Na karcie tej znaleźli filmy dokumentujące 150 wykroczenia i niebezpieczne manewry - między innymi wyprzedzanie na linii ciągłej, jazdę z prędkością 153 mil/h czy też znaczne przekraczanie prędkości w terenie zabudowanym. Na podstawie nagrań, które wpadły w ręce policji Richard Hammond został aresztowany pod zarzutem niebezpiecznej jazdy, a jego motocykl zabezpieczony.

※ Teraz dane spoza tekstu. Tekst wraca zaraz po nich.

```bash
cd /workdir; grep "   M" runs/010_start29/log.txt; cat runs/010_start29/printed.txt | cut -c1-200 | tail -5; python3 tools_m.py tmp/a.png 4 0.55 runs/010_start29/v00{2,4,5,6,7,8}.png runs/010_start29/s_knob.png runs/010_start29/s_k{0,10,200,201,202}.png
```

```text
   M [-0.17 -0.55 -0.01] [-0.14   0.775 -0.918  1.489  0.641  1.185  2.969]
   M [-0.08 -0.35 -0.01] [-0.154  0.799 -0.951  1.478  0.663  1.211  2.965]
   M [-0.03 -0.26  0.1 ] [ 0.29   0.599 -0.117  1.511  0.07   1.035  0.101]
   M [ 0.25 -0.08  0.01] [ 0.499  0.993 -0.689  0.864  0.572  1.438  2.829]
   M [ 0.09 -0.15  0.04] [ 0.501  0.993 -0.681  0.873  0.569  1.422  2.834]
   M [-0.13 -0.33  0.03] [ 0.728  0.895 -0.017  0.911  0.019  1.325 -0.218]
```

Po przyznaniu się do czterech najpoważniejszych zarzutów Hammond został skazany po 6 miesięcy za każdy z nich. W więzieniu musi spędzić przynajmniej jeden rok - dopiero po tym okresie może on starać się o wcześniejsze opuszczenie więzienia. Brytyjczyk stracił również prawo jazdy. Sierżant Alan Spicer powiedział, że wysyła tym samym wiadomość do wszystkich kierowców oraz że nie będzie taryfy ulgowej oraz przyzwolenia dla wyścigów na publicznych drogach. Nie jest to pierwszy tego przypadek w UK - już wcześniej pisaliśmy w Moto Opinie o podobnym przypadku, gdzie motocyklista stracił prawko "testując" CBRke 1000RR.